I'm on my 4th belt now (3rd replacement) in ~28,000km... of pure abuse. Never cleaned the belt as specified in the workshop manual (to reduce built up of grit in the teeth), and haven't replaced the wheel pulley despite chips in it's coating (which is also specified in the workshop manual).
I'm happy with the milage I'm getting, I'd be lucky to get the same from a chain... I hate cleaning chains.

I'm still very much against using an old belt as your emergency spare.
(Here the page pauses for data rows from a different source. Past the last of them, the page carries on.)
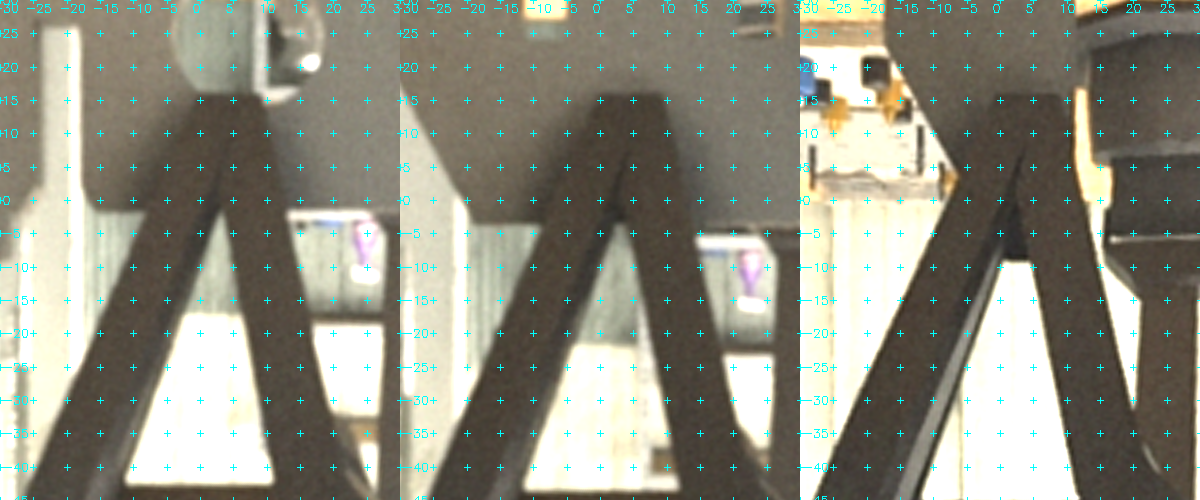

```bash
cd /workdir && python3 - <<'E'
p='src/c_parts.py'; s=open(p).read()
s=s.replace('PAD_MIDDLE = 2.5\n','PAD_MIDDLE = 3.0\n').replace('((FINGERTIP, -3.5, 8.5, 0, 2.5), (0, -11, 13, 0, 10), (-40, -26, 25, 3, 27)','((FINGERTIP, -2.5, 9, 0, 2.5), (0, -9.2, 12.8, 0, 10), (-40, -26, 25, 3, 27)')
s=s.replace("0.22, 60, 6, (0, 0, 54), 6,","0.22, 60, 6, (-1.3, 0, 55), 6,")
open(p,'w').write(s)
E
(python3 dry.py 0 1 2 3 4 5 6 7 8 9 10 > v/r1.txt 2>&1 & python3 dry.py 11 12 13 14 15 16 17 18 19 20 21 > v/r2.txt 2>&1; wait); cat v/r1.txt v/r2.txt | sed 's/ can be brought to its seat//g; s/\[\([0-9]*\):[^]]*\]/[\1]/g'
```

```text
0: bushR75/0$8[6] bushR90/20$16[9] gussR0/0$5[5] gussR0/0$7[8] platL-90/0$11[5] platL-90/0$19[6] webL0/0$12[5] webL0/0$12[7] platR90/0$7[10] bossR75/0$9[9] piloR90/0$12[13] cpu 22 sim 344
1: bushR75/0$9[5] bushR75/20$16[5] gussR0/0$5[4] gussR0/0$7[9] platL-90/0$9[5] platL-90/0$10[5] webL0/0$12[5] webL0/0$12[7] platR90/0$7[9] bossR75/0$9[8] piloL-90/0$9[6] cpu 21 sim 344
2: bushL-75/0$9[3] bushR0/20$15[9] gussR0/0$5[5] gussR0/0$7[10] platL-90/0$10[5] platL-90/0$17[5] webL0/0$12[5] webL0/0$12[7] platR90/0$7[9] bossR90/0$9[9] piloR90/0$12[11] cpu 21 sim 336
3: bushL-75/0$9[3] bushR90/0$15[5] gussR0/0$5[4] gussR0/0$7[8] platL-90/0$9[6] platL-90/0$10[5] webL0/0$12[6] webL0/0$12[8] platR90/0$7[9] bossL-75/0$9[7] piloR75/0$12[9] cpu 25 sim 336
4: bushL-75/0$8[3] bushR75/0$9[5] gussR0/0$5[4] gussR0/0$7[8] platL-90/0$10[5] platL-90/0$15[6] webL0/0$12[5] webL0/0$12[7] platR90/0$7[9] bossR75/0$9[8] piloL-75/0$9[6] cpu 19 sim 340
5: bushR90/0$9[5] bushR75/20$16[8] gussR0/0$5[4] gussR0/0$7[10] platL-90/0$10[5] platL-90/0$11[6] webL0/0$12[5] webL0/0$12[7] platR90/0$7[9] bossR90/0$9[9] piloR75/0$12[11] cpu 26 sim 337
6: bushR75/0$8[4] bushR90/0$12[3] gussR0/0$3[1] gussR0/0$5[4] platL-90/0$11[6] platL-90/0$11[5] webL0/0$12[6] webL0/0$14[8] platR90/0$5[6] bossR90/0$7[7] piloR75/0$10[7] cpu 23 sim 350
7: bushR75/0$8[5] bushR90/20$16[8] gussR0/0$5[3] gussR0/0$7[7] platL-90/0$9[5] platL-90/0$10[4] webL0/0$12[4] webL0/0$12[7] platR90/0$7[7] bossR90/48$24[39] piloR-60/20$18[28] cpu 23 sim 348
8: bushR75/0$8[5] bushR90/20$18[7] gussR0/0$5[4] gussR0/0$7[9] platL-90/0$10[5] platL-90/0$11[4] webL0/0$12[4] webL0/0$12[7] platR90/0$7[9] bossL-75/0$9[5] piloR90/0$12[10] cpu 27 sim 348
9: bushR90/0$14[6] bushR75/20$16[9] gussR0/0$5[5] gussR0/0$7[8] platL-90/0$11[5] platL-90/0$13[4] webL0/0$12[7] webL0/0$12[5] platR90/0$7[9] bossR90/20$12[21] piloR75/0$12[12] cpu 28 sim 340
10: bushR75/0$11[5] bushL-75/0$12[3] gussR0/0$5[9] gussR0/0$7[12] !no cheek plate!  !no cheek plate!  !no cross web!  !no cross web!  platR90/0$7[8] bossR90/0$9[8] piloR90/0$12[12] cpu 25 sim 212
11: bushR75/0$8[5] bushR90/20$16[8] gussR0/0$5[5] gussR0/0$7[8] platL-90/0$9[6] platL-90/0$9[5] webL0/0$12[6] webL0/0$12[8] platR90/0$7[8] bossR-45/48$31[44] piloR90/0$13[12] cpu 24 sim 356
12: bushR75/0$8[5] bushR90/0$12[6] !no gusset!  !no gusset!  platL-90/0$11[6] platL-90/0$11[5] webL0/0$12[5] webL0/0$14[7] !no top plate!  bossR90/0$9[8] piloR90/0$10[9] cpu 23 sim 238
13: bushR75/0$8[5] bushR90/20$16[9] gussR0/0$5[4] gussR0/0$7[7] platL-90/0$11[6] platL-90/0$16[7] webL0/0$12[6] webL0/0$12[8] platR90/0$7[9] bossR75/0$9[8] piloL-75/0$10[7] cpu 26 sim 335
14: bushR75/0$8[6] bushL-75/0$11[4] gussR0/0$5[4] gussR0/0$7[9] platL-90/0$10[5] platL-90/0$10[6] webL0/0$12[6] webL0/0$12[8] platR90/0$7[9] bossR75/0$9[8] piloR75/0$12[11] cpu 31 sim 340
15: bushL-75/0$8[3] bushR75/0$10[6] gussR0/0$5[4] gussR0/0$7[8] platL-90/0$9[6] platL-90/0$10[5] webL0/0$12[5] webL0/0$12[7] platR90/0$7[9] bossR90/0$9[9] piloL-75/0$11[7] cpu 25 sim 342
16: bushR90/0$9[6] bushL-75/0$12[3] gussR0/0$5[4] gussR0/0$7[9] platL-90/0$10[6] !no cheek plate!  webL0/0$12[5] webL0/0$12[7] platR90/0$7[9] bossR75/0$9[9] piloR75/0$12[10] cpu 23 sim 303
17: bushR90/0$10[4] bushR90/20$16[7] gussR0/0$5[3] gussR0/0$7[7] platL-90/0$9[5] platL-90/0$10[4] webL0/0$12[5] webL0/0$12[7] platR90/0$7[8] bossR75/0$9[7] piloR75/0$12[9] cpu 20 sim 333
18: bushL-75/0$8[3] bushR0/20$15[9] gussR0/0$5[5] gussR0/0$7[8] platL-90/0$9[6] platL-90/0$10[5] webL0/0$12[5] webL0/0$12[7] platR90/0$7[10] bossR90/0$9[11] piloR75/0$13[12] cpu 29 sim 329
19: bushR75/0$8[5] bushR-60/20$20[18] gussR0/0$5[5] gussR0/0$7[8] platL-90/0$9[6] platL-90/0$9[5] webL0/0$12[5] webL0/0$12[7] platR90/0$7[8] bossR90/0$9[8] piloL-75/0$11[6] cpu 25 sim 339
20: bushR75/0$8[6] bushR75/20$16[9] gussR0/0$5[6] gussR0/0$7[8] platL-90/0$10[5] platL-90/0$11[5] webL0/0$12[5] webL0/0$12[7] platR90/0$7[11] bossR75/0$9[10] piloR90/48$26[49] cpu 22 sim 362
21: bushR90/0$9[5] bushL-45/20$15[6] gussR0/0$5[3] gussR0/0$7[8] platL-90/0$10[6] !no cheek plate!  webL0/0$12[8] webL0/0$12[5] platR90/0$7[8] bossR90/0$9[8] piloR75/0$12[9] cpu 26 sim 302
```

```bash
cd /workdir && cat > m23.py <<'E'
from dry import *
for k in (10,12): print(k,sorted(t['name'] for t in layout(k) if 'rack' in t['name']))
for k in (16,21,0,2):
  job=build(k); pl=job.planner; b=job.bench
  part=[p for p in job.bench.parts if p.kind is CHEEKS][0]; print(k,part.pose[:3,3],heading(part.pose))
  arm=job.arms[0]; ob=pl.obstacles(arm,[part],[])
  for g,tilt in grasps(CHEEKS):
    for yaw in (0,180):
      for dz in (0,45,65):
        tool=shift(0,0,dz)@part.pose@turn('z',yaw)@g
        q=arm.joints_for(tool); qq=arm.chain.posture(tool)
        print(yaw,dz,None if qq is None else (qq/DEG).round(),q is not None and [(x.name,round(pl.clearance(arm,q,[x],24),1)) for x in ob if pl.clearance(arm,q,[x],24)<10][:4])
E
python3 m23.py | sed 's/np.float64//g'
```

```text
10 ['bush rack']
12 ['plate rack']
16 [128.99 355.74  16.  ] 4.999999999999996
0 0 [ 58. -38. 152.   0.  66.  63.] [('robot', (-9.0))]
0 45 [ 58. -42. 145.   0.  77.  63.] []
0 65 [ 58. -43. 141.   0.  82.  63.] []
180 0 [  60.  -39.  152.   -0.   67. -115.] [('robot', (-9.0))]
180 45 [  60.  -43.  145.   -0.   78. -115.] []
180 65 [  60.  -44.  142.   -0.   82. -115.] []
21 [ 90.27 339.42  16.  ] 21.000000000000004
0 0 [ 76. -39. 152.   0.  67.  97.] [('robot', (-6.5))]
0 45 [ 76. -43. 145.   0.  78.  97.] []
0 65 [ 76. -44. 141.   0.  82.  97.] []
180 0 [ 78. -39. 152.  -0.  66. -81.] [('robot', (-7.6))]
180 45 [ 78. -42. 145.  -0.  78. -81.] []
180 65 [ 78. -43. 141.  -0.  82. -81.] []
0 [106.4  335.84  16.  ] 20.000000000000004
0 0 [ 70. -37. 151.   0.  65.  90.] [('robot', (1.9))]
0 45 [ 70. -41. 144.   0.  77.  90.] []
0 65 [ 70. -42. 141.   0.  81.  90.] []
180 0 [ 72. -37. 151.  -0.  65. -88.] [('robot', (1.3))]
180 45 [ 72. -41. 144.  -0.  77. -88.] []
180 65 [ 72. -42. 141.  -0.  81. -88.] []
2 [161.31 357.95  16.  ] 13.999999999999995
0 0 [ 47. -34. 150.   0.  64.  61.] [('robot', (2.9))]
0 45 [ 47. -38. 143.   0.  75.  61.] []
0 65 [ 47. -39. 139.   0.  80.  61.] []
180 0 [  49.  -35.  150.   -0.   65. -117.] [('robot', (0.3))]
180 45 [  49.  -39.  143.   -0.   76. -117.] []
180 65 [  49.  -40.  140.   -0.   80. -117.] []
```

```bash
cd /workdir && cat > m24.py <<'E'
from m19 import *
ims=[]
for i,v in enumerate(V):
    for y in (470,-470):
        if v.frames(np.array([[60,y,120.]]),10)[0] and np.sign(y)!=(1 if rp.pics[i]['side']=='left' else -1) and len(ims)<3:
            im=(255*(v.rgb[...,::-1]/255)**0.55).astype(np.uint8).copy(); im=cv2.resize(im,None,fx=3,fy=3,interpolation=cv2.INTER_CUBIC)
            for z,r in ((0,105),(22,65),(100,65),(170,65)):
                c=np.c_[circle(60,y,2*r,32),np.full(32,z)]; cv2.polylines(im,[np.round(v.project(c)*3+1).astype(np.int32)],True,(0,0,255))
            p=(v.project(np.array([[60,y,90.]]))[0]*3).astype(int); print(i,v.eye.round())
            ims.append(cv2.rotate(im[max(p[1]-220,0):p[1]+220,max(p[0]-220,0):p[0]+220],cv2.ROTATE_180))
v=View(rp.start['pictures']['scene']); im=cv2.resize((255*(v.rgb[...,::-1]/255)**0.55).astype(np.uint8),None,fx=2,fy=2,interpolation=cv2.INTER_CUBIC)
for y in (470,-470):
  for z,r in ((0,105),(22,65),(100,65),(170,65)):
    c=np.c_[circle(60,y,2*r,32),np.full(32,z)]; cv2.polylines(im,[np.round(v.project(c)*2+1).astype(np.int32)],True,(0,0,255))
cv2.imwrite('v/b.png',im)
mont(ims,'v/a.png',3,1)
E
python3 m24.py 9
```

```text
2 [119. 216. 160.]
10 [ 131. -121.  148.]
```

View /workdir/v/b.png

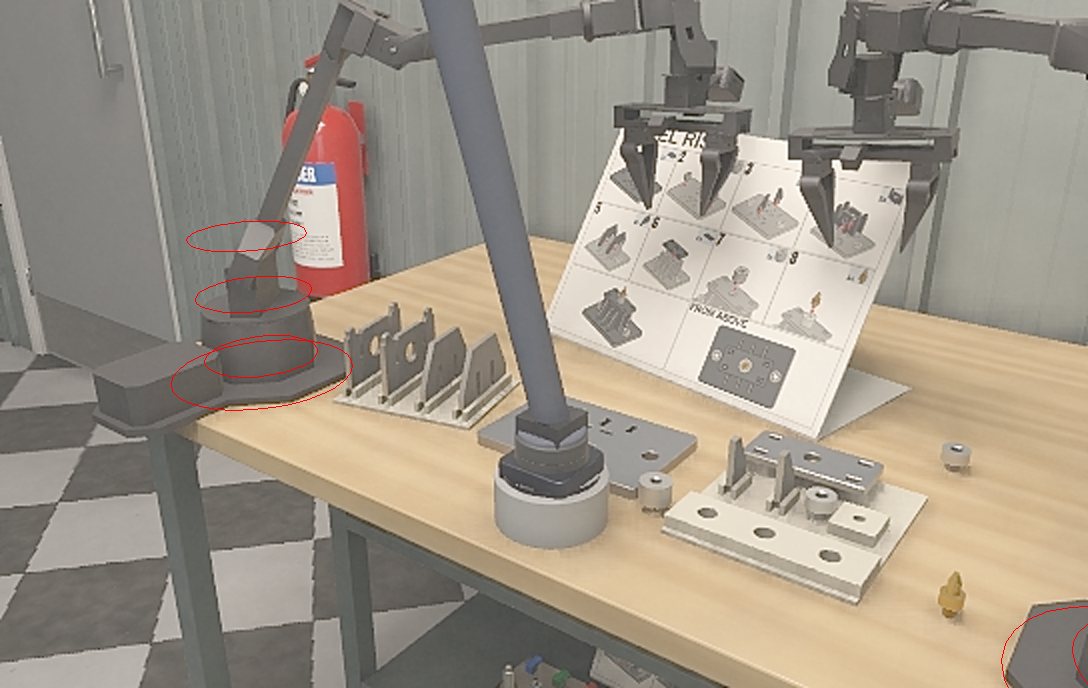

I beleive packing the used belt will cause excess damage and make it more prone to failure.

Once a used belt is removed, it stays in very much the same shape as it is on the bike.
Which suggests to me that over time the materials form to the shape/angles/forces applied which it's on the bike.
Eg, the cracks seen between the teeth could easily be opened/spread by bending the belt backwards, or even straightening a section which has formed into a natural curve.

Dunno about everyone else, but I think it would really suck to have my only backup fail as well... seems a bit like an EPERB failing.

If a new belt needs to be fitted anyway, why not put the new belt on in the first place?
I've fitted 3 new belts so far (1 in the garage and 2 on the side of the road), and now have it down to about 20 minutes with all tools on the bike.

The idlier pulley needs to be removed, but it's only 2 nuts. Then I use a strap over my knee to stretch the belt up while putting the pulley back on, just to avoid damaging the threaded studs.

If you have the right tools, and keep all the threads in good condition with nikel antilock, it should be a piece of cake.
I was a bit paranoid with the torque settings (with all the aluminium changing temperature frequently, with the oil in the swingarm, etc) so I "calibrated" myself to a torque wrench just to be safe.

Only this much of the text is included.